Biden era signals a liberal Catholic moment and more tension with U.S. church leaders

While the election of Joe Biden as U.S. president seems to be ushering in a new era of liberal Catholic (and, in general, liberal religious) influence, by closely aligning themselves with the Democratic administration, liberal Catholic activists and leaders run the risk of being perceived to be as partisan as evangelicals were under the Trump presidency, according to Ross Douthat in the New York Times (January 24). Douthat writes that recent presidential administrations have been marked by differing religious cultures—from the evangelical-conservative Catholic alliance of the Bush presidency to Obama’s mix of mainline Protestant and black church influence (along with a secular “woke progressivism” during his latter term), to the prosperity gospel and Christian nationalist thrust of the Trump era. The Catholic cast of Biden’s Inauguration Day ceremonies was evident in the Jesuit invocation, his quote from St. Augustine, and the ethnic Catholic representation in other speakers and celebrants. By “liberal Catholicism” Douthat is referring not so much to theology but to a cultural strand of the church devoted to the Vatican II teachings, the papacy of Francis, and Catholic social teachings on issues such as war and peace and the economy.

He adds that there is little doubt that many figures in Pope Francis’s inner circle have largely welcomed the Biden presidency.
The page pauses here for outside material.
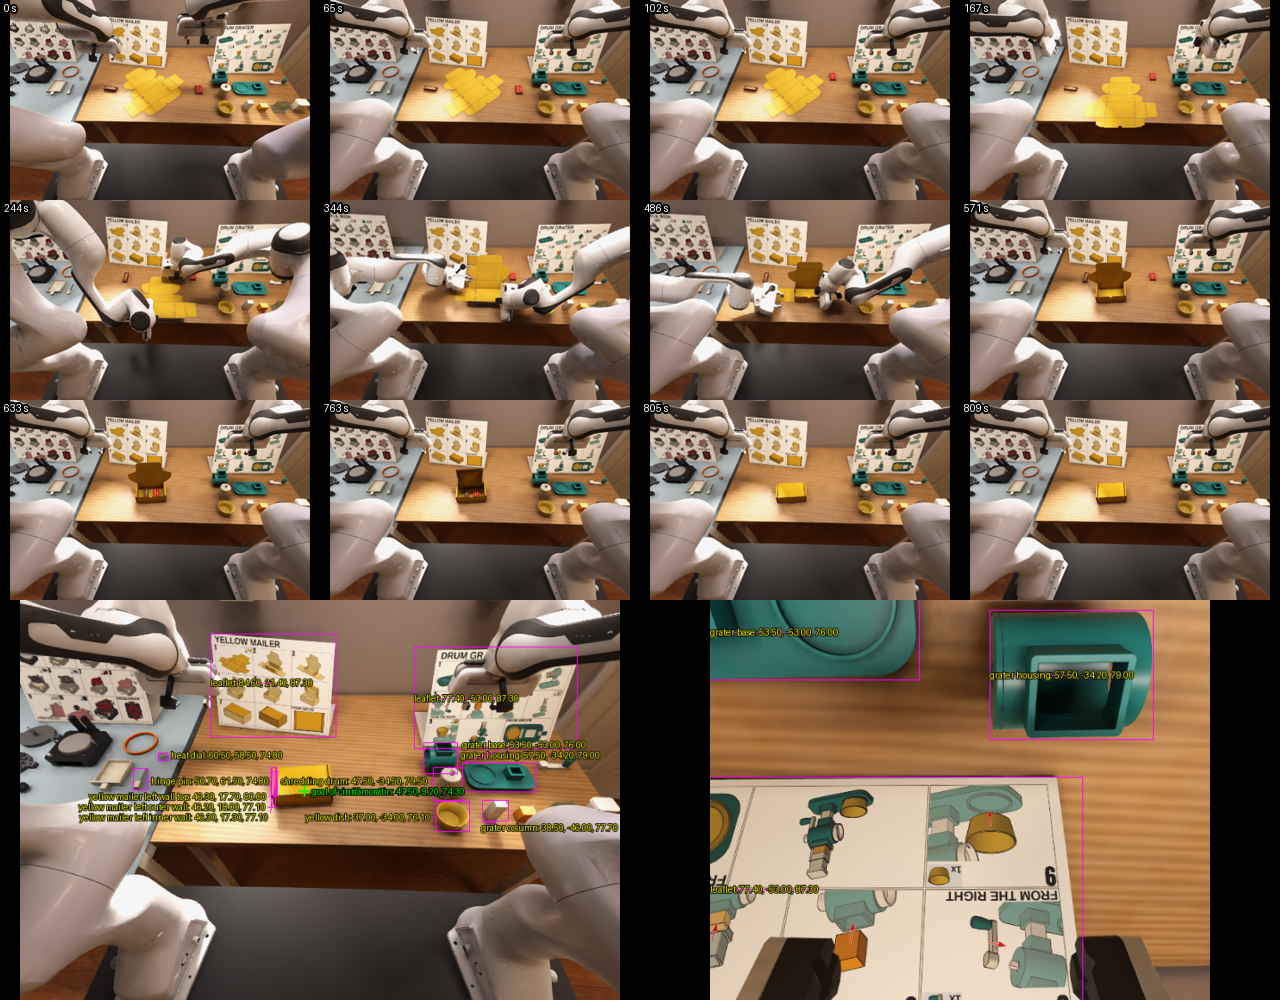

When the United States Conference of Catholic Bishops (USCCB) issued a strong critique of Biden’s position on abortion, “there was apparent pushback from the Vatican and explicit pushback from the most Francis-aligned of the American cardinals.” But Douthat, a conservative Catholic, ventures that liberal Catholicism can plausibly “claim the religious center…[and] fill the Mainline’s vanished role” since it does have an institutional presence (in contrast to American religious individualism), a multiethnic character, and a “fervent inclusivity.” Yet, such Catholic liberalism faces the danger of being subsumed into political liberalism or taken over from within by progressive orthodoxies that could set Biden’s agenda on current social questions. There also remains a disjuncture between this liberal Catholic culture and the American church leadership. In Commonweal magazine (January 28), liberal Catholic theologian Massimo Faggioli writes that the U.S. bishops’ rebuke to Biden represents an estrangement of American Catholic leadership from both the new administration and the Vatican, as well as a significant segment of Catholics. While a few prominent bishops, such as Chicago’s Blasé Cupich, criticized the statement, most church leaders will not dissent publicly, Faggioli writes. Even though the day after the inauguration the USCCB praised Biden’s rejoining the Paris Agreement, reinstating DACA protections, and reversing Trump’s Muslim ban, he argues that the “wrong note” had been struck, signaling strained church-state relations in the years ahead.